We demonstrated that small doses of sertraline in combination with TRAIL could significantly increase the level of apoptotic cell death compared to either treatment alone. These results prove that A549, HCC-15, and Calu-3 cells are TRAIL-resistant lung cancer cells. We also confirmed that sertraline up-regulated DR5, leading to apoptotic cell death when it was combined with TRAIL. These results further clarify that sertraline could attenuate TRAIL resistance and activate the apoptotic caspase cascade (Figures 1-4). Autophagy is a regulated mechanism of the cell, responsible for cell death or survival. It plays a critical role in cell survival by eliminating cytoplasmic proteins and other macromolecules, clearance of damaged organelles, and degradation of misfolded or aggregated proteins [16,17].
Autophagy supports cells with immediate response necessary for recycling indispensable metabolites and fueling the bioenergetic machinery. Many studies have suggested that blocking lysosomal degradation due to inhibition of the autophagy machinery in starved cells can result in faster apoptotic cell death by activating death receptors and apoptotic caspase cascades [39,62-64]. AMPK is the cellular energy sensor that renders survival and proliferation of cells by inducing cytoprotective autophagy via direct inhibition of mTOR. Downregulation of AMPK phosphorylation prompts cellular apoptosis via autophagy inhibition [65,66]. The present findings confirmed that sertraline could increase autophagosome formation indicated by increased LC3-II and trigger defective lysosomal degradation indicated by the accumulation of p62, resulting the inhibition of autophagy flux. This study further revealed that a combined treatment of TRAIL and sertraline or CQ could attenuate cell viability and increase cell death compared to single treatment regimen (Figures 5 & 6).
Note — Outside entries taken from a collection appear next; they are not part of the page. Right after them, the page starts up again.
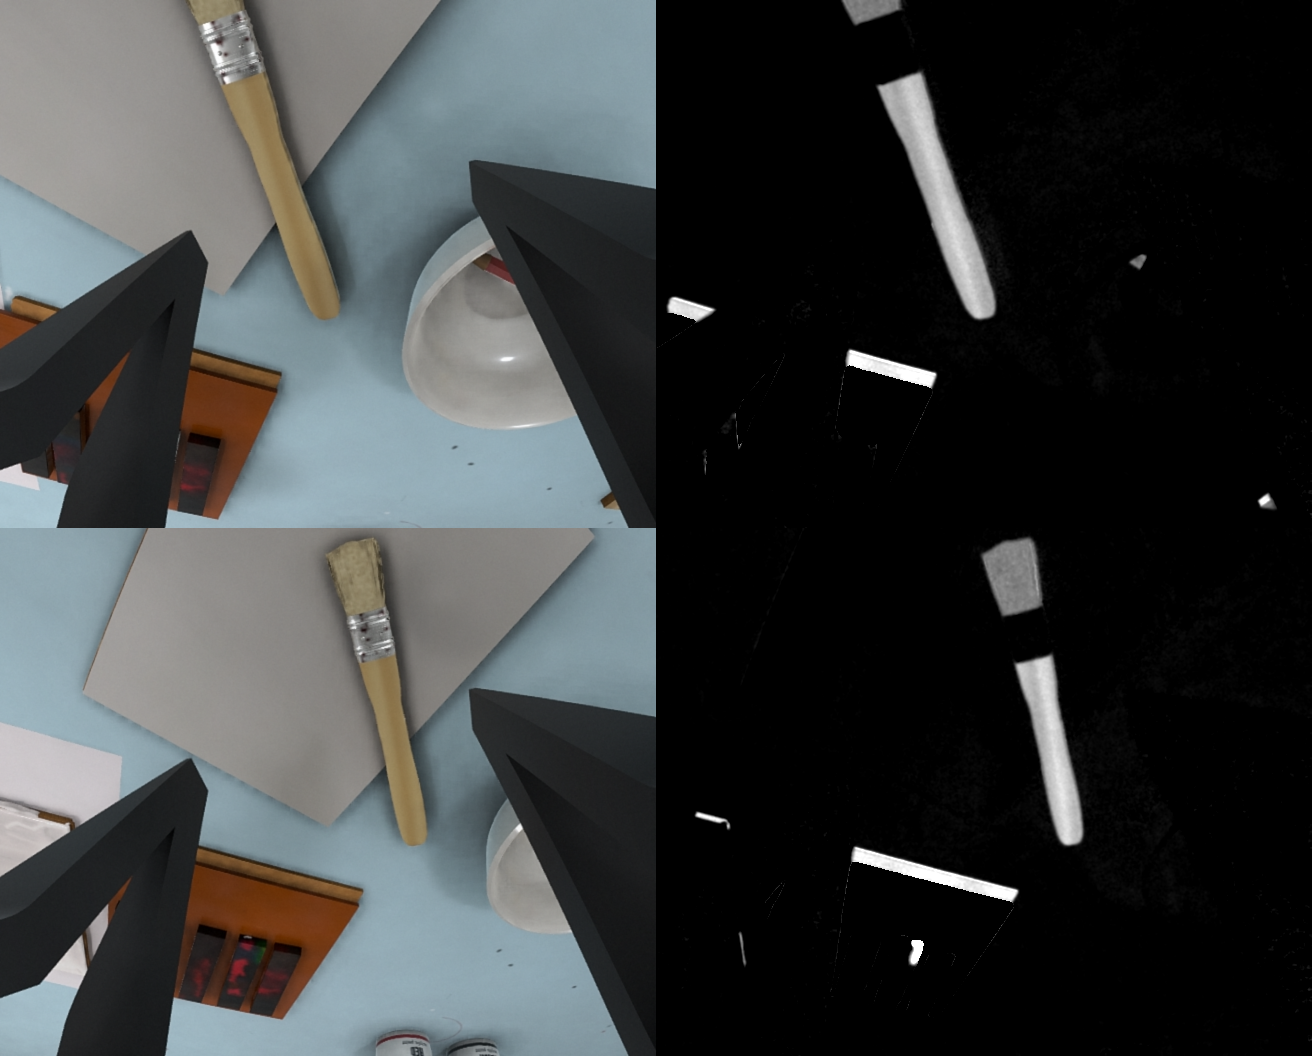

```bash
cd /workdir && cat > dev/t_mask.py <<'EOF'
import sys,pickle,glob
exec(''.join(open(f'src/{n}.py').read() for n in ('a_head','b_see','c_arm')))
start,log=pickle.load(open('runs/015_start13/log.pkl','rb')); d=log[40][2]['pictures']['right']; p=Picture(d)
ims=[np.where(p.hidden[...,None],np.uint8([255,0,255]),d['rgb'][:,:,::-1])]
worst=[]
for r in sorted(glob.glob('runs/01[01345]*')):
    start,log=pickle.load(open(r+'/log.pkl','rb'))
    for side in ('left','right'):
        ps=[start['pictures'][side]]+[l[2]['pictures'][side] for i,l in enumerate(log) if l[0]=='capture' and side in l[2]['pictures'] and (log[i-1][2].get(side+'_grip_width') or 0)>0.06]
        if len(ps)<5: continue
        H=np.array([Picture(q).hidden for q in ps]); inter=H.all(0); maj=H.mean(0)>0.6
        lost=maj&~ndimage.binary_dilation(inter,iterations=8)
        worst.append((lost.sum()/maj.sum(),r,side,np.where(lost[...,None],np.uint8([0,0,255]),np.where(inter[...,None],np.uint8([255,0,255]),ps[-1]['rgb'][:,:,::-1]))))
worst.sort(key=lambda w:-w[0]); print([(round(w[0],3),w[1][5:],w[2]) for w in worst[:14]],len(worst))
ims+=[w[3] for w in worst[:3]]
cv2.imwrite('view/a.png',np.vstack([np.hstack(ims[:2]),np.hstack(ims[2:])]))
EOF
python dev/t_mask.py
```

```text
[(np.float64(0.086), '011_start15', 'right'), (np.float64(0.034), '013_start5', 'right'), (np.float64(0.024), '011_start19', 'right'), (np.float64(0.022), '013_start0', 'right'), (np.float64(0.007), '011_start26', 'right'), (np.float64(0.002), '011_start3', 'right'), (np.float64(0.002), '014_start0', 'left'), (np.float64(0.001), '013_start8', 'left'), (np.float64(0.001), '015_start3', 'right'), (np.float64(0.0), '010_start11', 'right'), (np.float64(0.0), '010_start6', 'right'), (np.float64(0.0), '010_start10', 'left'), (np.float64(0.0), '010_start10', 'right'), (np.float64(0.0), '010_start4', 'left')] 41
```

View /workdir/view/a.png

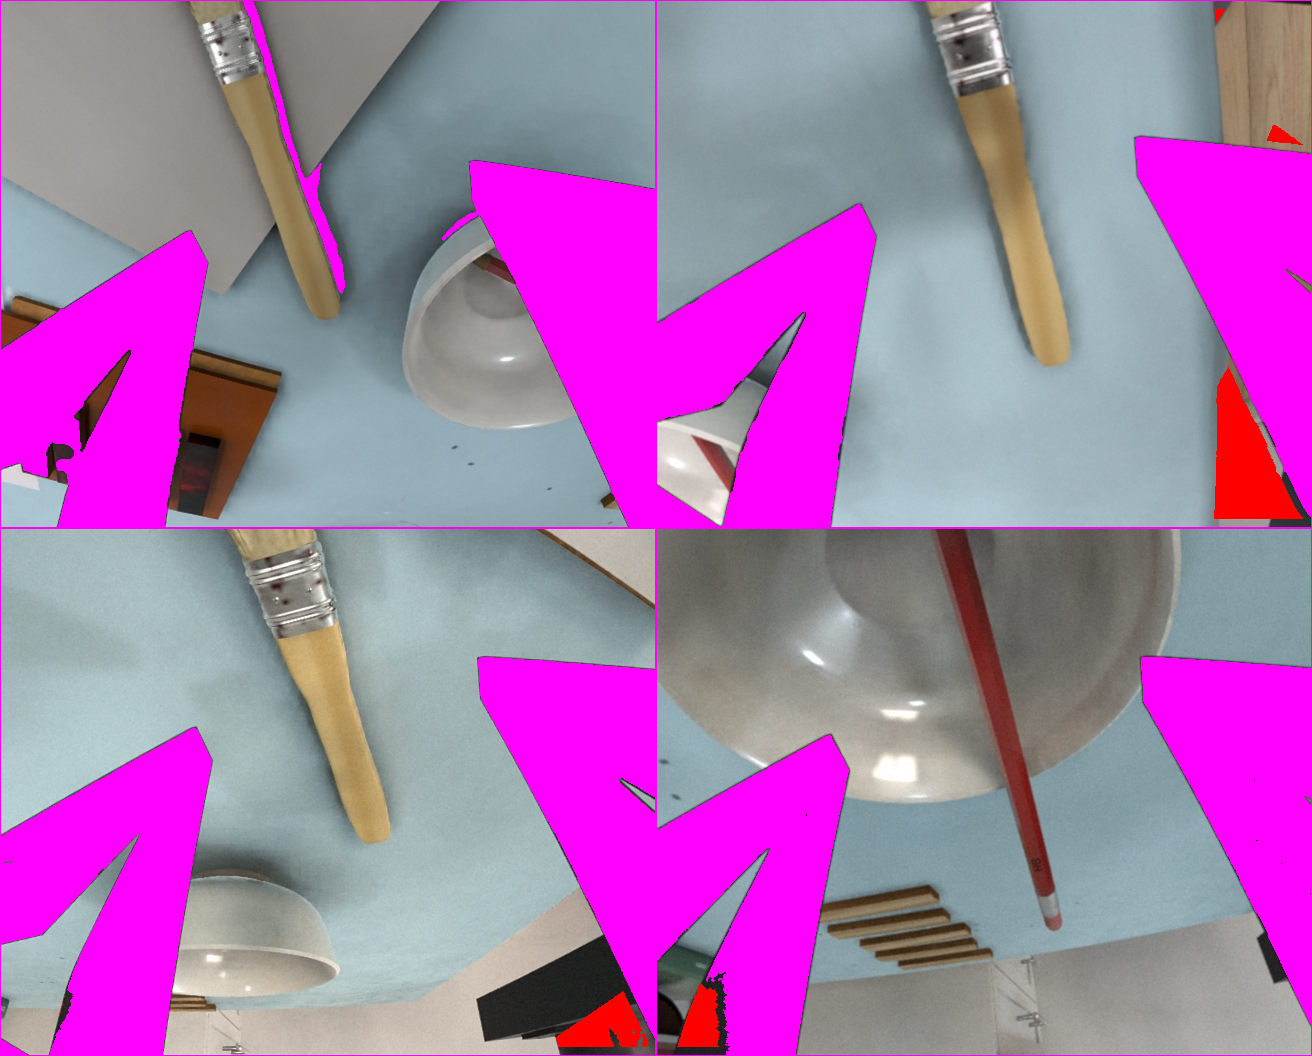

The combined treatment of sertraline and TRAIL induced apoptosis due to inhibition of autophagy flux, which we confirmed by applying autophagy inhibitor chloroquine and 3-MA [67,68] (Figures 6 & 7).
Moreover, we confirmed that inhibition of autophagy by sertraline and specific autophagy inhibitor chloroquine and 3-MA triggered DR5 up-regulation and enhanced TRAIL-mediated caspase-dependent cell death in lung cancer cells (Figure 5). Furthermore, blocking of DR5 expression by using specific DR5 siRNA abrogated cells from TRAIL-mediated apoptosis (Figure 8). Collectively, our results show that sertraline is a potential candidate to attenuate TRAIL resistance and provide an effective combined therapy regimen for lung cancer treatment. Results of this study could be used as basic data for more experiments to select a treatment that is suitable for patients affected by both depression and cancer.